5. Without otherwise limiting Lincare’s rights as specified in the Agreement, Company and Lincare agree to cooperate in the payment of any facility-related expenses on a pro-rata basis that arise after the Closing related to the transition of the Business such as water, telephone, electricity, and other utilities. To the extent that one party (“Payor”) incurs or otherwise pays any expense of the other party (the “Beneficiary”), the Payor shall provide the Beneficiary with adequate documentation of such expense, whereupon the Beneficiary shall reimburse Payor accordingly. As applicable, the parties agree that they shall seek reimbursement for such expenses on a monthly basis.
6. Upon the completion of Lincare’s due diligence, Lincare shall determine whether any of the following Shared Locations are to be identified on Schedule 4.5(a) as Excluded Assets: Loveland, Colorado; Macon, Georgia; St. Rose, Louisiana; Morrisville, North Carolina; Winston-Salem, North Carolina; and, Pittsburgh, Pennsylvania (collectively, the “Six Shared Locations”). Lincare agrees that it shall not have the right to identify any Shared Location as an Excluded Asset unless such Shared Location is one of the Six Shared Locations or unless such space at any Shared Location is not used by Company’s RTES business. Upon Lincare’s determination of which, if any, of the Six Shared Locations is to be identified on Schedule 4.5(a) as an Excluded Asset, the parties agree to calculate the pro-rated base rent that will be due for the remainder of the lease term(s) for the RTES space at any such location(s) identified as an Excluded Asset (the “Remaining Rent”). Upon determining the aggregate Remaining Rent, the parties agree that Lincare shall increase the Purchase Price by an amount that equals half of the aggregate Remaining Rent; provided, however, the parties agree that, in no event, shall Lincare be required to increase the Purchase Price by more than Forty Eight Thousand and no/100 Dollars ($48,000) in this regard.

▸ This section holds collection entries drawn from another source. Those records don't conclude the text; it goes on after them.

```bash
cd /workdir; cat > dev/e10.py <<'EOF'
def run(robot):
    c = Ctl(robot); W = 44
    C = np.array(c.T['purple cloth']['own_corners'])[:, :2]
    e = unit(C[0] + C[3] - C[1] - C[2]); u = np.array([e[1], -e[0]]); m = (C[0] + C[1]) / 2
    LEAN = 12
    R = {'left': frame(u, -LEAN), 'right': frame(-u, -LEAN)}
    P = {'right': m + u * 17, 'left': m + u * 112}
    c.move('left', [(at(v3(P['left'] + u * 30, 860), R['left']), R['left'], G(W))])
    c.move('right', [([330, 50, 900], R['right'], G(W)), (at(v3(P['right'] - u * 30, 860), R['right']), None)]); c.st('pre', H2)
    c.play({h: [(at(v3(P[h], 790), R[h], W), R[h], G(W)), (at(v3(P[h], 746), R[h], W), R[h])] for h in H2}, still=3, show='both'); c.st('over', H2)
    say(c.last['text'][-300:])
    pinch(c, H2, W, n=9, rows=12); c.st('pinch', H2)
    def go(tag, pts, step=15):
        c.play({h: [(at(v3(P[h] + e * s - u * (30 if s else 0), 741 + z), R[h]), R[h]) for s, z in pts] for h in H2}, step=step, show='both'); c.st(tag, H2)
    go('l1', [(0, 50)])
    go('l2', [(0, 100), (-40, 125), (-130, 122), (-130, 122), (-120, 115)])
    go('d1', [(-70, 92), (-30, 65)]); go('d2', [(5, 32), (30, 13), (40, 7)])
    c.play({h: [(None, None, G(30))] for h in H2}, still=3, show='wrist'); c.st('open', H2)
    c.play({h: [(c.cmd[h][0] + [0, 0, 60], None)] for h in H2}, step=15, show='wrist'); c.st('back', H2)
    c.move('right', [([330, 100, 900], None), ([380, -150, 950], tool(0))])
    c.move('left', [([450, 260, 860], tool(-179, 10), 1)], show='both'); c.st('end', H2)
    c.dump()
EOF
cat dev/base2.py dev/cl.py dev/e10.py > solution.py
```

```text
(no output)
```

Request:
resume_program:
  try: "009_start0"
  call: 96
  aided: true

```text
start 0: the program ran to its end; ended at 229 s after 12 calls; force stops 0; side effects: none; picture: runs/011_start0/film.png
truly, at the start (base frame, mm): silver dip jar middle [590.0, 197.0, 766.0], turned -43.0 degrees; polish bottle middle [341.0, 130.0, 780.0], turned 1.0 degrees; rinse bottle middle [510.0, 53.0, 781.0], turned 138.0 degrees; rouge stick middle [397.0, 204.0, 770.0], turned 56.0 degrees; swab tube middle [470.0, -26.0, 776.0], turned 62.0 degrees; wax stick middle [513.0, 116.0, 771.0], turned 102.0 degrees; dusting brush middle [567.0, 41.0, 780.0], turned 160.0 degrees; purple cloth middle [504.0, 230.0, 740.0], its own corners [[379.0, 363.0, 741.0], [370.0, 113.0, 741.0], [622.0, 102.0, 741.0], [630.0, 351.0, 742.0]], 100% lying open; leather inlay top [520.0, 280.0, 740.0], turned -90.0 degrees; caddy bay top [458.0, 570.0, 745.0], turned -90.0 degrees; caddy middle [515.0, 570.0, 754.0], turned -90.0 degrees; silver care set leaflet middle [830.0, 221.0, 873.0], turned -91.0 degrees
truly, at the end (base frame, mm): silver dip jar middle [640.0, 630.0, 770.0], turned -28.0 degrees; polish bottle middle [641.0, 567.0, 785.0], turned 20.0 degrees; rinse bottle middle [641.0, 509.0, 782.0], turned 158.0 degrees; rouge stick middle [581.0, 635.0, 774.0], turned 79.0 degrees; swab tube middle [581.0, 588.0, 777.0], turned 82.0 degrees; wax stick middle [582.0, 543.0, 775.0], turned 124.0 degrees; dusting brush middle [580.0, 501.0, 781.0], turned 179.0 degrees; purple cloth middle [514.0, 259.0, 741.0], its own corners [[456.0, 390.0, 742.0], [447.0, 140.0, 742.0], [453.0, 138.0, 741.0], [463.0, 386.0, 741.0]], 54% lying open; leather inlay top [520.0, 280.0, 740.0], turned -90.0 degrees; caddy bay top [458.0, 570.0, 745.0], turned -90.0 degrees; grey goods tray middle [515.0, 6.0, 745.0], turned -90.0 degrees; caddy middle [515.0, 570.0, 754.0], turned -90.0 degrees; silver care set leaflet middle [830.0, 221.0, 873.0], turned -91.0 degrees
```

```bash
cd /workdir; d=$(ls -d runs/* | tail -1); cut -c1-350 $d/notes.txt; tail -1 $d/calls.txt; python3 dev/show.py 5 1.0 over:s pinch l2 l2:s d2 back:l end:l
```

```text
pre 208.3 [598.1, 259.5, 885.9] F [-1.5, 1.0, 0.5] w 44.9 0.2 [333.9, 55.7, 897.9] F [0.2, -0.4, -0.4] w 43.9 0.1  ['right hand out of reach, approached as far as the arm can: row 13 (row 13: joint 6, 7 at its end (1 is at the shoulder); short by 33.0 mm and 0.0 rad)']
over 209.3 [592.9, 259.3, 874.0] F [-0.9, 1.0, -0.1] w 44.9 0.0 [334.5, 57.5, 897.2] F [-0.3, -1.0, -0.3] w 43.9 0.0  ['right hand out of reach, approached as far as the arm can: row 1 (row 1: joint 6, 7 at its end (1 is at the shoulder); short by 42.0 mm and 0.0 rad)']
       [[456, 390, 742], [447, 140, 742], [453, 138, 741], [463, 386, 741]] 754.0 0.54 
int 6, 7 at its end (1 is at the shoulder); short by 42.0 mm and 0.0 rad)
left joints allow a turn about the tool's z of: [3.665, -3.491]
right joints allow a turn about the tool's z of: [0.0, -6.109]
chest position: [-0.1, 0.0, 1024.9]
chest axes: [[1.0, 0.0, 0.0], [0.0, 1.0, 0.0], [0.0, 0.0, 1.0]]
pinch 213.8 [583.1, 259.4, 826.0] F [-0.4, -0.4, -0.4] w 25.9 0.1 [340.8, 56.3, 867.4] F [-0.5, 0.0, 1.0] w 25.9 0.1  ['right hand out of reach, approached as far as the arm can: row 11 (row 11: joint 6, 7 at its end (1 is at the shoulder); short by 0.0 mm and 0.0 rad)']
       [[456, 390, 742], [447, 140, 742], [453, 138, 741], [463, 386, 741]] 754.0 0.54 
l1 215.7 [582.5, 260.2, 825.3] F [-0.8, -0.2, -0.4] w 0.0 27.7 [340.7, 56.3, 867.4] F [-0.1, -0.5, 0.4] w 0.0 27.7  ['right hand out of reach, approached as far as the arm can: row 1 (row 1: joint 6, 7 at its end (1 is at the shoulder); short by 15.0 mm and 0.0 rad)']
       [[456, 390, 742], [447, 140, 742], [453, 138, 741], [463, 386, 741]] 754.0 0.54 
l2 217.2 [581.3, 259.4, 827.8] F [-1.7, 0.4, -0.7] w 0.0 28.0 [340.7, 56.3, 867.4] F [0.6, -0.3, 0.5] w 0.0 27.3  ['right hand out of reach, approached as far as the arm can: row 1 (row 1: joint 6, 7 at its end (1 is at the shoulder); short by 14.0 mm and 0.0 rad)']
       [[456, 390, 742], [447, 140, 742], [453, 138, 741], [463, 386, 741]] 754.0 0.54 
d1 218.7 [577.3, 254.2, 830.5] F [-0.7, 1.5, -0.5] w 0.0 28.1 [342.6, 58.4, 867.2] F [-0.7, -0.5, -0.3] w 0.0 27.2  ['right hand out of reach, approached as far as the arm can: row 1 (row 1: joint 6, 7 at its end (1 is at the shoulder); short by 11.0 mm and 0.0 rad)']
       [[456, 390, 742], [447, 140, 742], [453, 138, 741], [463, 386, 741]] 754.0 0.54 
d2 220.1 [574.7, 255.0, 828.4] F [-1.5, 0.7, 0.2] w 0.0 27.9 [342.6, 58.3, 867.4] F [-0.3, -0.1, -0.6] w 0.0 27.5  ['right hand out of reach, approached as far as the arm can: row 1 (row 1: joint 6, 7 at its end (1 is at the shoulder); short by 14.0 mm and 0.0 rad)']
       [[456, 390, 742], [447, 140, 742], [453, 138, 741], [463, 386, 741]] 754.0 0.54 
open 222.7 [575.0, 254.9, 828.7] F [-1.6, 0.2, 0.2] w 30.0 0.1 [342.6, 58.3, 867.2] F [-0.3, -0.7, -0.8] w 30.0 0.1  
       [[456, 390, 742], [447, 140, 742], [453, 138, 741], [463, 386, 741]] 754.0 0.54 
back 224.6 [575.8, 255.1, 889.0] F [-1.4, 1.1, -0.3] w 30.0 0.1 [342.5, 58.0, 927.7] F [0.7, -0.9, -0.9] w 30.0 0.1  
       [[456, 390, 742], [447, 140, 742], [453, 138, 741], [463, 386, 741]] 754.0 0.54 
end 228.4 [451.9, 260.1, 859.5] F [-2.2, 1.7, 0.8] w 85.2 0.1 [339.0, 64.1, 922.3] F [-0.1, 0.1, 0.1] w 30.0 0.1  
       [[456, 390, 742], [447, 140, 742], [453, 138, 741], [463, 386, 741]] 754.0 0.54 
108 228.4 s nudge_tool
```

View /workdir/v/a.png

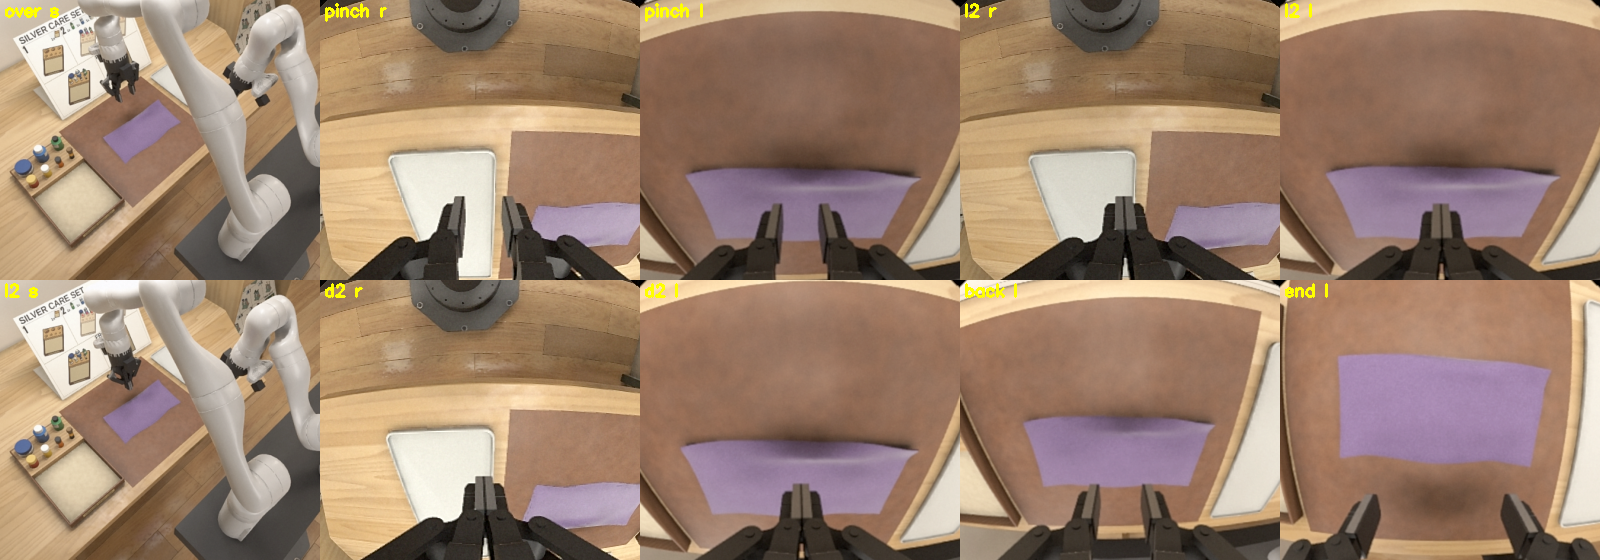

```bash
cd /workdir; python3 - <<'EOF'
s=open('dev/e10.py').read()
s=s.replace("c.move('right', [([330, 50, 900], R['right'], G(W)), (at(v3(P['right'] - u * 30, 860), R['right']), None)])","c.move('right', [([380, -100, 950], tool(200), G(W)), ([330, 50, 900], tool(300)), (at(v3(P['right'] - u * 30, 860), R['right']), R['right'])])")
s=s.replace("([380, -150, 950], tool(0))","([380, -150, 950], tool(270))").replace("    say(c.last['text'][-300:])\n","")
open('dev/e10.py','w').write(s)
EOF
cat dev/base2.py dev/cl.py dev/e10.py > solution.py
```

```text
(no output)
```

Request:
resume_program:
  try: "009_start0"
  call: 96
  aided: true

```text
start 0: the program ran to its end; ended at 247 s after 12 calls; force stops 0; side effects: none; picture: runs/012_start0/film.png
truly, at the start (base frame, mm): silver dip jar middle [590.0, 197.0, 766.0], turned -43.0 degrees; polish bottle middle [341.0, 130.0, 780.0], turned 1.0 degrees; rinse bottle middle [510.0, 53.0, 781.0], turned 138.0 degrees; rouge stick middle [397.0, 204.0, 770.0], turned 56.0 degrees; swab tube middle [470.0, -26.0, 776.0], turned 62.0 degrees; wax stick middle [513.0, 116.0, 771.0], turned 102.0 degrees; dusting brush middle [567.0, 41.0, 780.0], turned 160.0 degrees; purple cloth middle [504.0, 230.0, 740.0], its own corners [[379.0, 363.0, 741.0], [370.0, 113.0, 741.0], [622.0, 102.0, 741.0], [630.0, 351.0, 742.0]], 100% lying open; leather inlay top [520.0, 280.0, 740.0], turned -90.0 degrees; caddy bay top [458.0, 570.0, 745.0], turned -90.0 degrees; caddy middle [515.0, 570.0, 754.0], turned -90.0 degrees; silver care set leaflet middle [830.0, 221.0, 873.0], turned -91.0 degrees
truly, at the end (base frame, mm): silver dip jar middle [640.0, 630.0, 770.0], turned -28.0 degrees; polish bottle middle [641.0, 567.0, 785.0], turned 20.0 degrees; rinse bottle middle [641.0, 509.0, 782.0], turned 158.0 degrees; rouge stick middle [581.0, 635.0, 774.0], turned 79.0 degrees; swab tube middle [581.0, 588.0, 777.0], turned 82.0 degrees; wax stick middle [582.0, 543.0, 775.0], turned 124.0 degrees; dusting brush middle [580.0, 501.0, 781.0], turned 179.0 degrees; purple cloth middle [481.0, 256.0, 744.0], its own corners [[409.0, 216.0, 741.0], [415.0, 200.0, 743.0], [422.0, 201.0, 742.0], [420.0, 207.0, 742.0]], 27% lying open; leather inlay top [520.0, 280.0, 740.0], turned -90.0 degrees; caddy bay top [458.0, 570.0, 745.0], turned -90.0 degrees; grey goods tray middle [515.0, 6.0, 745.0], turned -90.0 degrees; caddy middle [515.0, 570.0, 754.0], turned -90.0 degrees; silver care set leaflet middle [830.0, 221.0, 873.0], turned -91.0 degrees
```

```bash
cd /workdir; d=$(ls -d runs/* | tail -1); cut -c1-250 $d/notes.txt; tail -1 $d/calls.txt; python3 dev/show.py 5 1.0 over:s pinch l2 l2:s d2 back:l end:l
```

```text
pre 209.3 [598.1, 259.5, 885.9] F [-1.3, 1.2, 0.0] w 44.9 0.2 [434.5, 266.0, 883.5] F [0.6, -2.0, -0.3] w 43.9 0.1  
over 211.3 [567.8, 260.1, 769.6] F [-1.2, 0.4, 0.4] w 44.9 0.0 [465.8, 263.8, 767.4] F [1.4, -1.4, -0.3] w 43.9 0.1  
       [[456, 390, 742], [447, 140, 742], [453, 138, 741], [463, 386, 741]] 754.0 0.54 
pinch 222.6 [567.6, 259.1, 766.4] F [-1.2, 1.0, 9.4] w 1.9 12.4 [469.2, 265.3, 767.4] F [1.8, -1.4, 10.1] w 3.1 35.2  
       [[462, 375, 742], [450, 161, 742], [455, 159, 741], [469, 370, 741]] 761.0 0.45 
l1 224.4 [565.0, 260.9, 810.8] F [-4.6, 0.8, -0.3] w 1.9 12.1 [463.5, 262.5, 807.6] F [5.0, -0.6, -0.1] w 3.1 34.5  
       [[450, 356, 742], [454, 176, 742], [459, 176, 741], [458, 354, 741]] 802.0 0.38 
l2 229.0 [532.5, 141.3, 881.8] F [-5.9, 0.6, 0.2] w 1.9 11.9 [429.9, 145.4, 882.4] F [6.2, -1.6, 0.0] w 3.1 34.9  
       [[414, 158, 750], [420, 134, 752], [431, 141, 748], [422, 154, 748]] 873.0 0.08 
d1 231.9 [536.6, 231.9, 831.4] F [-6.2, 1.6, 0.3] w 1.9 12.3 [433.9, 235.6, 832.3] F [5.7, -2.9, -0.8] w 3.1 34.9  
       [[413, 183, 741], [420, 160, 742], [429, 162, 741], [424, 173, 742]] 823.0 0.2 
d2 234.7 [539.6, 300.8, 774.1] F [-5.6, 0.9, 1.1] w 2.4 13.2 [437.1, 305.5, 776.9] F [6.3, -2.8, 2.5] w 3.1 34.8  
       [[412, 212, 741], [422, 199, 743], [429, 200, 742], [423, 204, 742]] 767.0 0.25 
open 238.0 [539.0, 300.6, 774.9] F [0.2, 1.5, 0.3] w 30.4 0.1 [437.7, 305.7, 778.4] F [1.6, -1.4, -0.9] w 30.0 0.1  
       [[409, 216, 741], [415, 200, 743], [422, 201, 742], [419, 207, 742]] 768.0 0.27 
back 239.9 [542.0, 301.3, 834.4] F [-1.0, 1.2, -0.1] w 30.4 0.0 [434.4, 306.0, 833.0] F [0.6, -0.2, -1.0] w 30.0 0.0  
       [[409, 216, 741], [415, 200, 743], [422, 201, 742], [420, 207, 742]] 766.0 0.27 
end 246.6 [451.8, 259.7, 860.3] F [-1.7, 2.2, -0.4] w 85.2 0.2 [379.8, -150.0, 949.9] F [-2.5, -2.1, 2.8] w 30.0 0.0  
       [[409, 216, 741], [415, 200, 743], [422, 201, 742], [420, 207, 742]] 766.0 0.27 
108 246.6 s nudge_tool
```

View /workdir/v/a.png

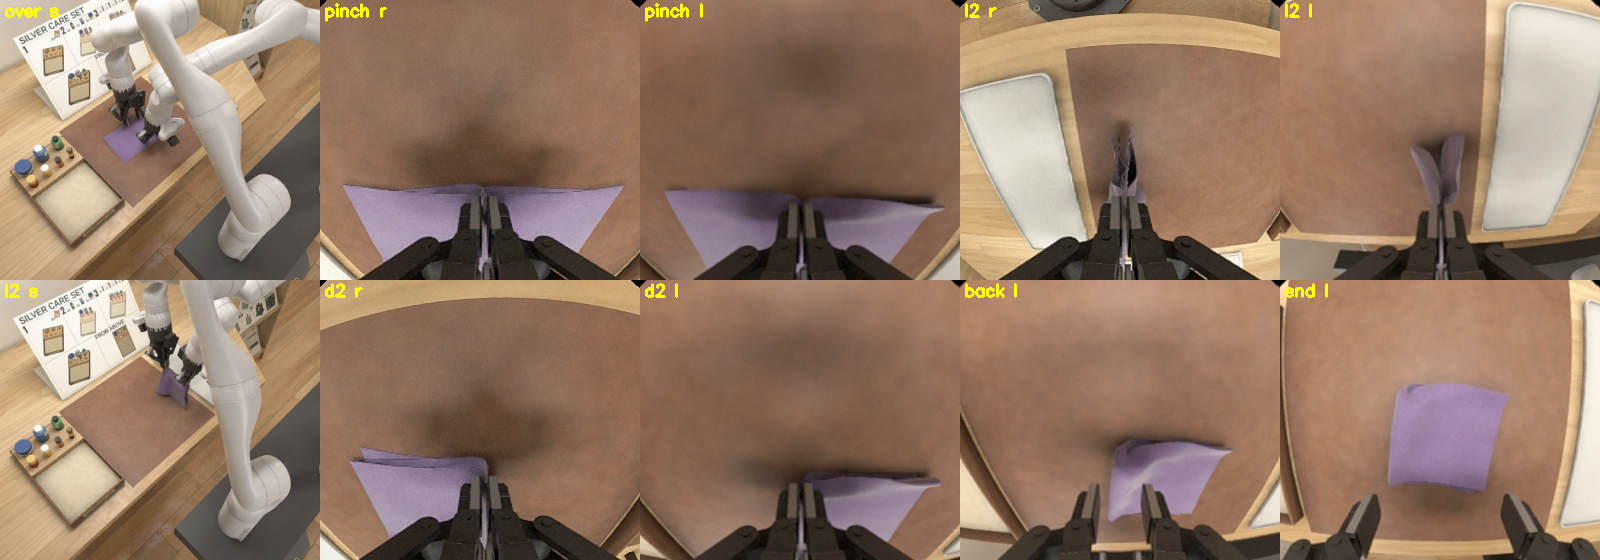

The terms of the Agreement shall be deemed amended as necessary to give effect to the provisions of this letter agreement, and except as expressly set forth herein, all other terms and provisions of the Agreement shall remain unchanged and in full force and effect. This side letter may be executed in one or more counterparts, all of which shall be considered one and the same agreement, and shall become a binding agreement when one or more counterparts have been signed by each of the parties and delivered to the other parties. Facsimile signatures shall be deemed original signatures for the purpose of closing.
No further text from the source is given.